Even for Soylent, there is some wild speculation here.
const int one = 65536; (Silvermoon, Texture.cs)
(Score: 3, Interesting) by PiMuNu on Thursday July 30 2015, @07:30AM
One needs the statistics of how many (proportionately) male employees left in the same period, to say there is a correlation male vs female; and one would need historical data to say that there is a particular increase in retirements.
One would need to see the pay structure/banding structure of the employees to understand seniority (for example, in a dotcom with relatively small number of employees, everyone can be "head of something".
(Score: 1, Insightful) by Anonymous Coward on Thursday July 30 2015, @08:13AM
and one needs a representative statistics about this from other companies as well, to say whether any possible correlation is specific to Reddit.
(Score: 2) by kadal on Thursday July 30 2015, @08:18PM
Isn't Reddit too small for any meaningful statistic?
(Score: 5, Funny) by aristarchus on Thursday July 30 2015, @07:40AM
Coincidence?
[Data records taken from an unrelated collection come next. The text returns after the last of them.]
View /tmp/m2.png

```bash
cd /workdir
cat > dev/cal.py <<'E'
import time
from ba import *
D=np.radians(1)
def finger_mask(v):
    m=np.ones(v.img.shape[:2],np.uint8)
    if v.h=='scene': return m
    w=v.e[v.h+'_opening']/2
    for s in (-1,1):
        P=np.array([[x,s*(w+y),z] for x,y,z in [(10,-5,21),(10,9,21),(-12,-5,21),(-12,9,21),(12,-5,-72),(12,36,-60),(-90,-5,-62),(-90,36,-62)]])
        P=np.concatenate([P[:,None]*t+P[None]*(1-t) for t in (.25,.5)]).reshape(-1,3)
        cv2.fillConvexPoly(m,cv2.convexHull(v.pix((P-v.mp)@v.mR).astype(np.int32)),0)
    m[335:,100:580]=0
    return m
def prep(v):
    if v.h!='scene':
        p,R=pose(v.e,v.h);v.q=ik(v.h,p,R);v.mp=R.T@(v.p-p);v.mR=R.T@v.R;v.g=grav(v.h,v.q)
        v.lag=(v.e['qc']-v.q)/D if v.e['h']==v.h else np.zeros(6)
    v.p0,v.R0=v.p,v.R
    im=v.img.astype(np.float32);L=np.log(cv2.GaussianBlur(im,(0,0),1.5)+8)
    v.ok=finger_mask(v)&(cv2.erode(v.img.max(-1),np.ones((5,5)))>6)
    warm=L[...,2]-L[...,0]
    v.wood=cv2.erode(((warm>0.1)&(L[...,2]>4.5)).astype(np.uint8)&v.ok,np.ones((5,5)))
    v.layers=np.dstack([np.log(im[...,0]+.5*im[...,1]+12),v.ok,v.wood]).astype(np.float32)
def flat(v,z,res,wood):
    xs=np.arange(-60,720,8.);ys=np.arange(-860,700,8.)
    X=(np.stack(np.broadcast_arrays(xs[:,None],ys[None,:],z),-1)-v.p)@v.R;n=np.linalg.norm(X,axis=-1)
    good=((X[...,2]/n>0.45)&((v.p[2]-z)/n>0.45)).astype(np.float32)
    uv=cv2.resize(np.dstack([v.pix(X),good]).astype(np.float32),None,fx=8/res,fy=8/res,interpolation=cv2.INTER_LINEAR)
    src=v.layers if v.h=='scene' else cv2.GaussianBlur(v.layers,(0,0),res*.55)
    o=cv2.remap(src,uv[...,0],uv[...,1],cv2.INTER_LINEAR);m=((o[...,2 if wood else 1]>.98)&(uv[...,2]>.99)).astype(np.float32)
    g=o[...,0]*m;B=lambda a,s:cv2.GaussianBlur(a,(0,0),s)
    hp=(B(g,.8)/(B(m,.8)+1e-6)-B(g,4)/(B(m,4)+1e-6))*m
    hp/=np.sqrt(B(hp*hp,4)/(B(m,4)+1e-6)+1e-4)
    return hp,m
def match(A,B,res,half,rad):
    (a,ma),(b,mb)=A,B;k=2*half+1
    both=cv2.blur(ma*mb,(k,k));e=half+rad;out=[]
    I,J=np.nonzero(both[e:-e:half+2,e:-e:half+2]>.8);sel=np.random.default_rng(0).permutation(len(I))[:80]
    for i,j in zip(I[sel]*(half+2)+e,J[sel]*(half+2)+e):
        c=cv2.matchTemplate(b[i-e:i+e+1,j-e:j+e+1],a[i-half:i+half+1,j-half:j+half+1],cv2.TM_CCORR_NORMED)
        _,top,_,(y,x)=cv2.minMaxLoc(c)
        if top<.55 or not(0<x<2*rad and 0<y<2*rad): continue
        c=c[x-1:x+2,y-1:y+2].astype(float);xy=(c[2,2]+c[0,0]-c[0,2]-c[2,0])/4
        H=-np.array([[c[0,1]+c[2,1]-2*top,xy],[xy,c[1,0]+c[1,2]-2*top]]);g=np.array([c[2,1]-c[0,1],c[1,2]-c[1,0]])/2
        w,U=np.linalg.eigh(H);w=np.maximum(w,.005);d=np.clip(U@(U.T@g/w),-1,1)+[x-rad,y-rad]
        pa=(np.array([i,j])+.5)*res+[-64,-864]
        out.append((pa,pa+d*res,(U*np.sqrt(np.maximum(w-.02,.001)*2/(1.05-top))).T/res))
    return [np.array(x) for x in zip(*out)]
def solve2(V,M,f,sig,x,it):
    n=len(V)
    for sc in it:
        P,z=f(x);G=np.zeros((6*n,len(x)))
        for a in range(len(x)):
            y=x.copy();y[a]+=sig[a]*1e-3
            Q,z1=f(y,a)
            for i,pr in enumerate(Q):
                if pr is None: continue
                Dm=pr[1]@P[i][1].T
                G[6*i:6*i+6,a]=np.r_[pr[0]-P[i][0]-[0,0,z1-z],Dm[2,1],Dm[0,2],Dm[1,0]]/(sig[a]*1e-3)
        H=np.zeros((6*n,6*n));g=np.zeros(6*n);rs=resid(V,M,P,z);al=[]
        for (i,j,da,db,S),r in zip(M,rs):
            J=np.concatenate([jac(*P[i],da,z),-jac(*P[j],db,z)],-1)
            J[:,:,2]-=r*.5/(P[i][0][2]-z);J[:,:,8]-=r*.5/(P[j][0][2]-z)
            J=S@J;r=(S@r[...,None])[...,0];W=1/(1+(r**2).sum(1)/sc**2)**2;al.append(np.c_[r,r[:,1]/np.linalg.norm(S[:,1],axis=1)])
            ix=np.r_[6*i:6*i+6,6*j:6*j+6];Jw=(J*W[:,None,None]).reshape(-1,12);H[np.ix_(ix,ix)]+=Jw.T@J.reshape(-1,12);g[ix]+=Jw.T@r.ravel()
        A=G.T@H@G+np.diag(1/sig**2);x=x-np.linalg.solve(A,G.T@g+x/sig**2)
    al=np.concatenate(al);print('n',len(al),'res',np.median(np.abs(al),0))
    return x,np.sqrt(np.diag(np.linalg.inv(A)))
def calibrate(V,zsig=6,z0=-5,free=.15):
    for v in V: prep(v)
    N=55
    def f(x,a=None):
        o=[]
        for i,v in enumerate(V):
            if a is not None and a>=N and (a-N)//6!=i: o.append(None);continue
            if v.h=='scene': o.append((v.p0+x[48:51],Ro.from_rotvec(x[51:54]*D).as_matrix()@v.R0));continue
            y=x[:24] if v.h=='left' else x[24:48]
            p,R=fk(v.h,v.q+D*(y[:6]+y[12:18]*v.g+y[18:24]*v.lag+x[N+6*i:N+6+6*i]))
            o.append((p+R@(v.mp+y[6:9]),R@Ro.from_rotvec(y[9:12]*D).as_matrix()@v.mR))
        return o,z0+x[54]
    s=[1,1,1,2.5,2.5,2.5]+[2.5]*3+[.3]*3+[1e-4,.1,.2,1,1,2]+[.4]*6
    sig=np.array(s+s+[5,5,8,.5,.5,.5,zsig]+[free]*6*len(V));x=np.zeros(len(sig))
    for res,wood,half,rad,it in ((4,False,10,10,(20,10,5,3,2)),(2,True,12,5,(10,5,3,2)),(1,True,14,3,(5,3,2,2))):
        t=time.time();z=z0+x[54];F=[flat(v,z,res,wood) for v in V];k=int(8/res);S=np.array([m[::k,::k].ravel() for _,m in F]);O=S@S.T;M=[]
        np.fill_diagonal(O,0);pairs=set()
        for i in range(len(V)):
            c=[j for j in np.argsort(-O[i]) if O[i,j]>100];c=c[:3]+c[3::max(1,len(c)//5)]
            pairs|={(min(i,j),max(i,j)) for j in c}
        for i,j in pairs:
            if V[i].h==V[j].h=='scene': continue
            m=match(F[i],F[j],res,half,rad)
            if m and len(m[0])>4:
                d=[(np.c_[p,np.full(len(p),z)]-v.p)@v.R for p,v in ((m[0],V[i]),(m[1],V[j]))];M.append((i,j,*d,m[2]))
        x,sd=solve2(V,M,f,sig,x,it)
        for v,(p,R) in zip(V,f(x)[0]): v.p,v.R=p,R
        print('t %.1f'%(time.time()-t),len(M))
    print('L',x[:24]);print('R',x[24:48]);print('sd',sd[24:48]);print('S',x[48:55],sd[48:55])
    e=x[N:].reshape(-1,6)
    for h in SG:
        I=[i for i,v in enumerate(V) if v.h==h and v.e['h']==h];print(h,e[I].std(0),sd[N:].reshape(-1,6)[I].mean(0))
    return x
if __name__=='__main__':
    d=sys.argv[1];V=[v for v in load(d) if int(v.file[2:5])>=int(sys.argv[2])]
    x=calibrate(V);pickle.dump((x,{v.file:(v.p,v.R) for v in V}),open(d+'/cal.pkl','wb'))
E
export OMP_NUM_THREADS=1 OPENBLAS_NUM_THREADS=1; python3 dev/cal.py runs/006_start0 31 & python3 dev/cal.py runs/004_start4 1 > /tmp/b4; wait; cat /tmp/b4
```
I plan on tendering my resignation next week, and I don't even have a position at Reddit! But it is just like when I resigned from Slashdot, where I was a loyal lurker who never actually signed up for a username, but as soon a beta hit the wall, I was like, outta there! And Google, when they wanted me to link all my various personas to a single identity (more to the question, how did they know to ask?), I was just out of there. Or at least created more identities via proxies. And now Microsoft, the great daemon itself, wants me (well, not me, but people I know who were foolish enough to buy machines with more recent versions of the plague on them) to do much the same, give my details, let M$ store all my info in a cloud. . . but as Odysseus said, is this Juno, or just a cloud, send by Hades to confuse my mind?
OK. the take-away you get from leveraging the drill-down: corporations that try to make money be managing communities will fail. Always fail. They are lucky if they can fail without the torches and pitchforks, the tar and feathers, or a nice golden parachute. But they will always fail. Gandhi said that, you know.
(Score: 3, Informative) by janrinok on Thursday July 30 2015, @09:01AM
The story was included, not for the speculation which was mentioned by the submitter (and, I believe, balanced by the suggestion of alternative views) but because we also report events in the Business market which might be significant. When we post we get criticised for discussing the events that are occurring and, when we don't, we get asked why we are 'blocking' or ignoring specific stories.
However, it does seem that there have been changes in a rather high proportion of executive posts in Reddit over the last few weeks - something for which I cannot find a match in similar companies over the same period - so it is possible that Reddit's woes are not yet over.
(Score: 4, Insightful) by mojo chan on Thursday July 30 2015, @10:50AM
The story is fine, it's the way the summary wildly speculates that is the problem. The summaries don't need to add commentary, and TFA should be a neutral one free from such speculation as well.
const int one = 65536; (Silvermoon, Texture.cs)
(Score: 2) by janrinok on Thursday July 30 2015, @12:08PM
Ah, OK. I thought that Phoenix666 had balanced sufficiently it to make it neutral. I'm sure he will take note.
(Score: 3, Insightful) by kurenai.tsubasa on Thursday July 30 2015, @12:52PM
Or maybe she left to help build this narrative that techies assigned the male gender at birth are a bunch of misogynerds actively trying to keep women out of tech.
What's the point of that narrative, though? How does that drive down wages? We know the evidence shows that for college graduates, at least, the gender pay gap is about the size of a rounding error. Any ideas, folks?
Maybe my tinfoil's just on a bit tight.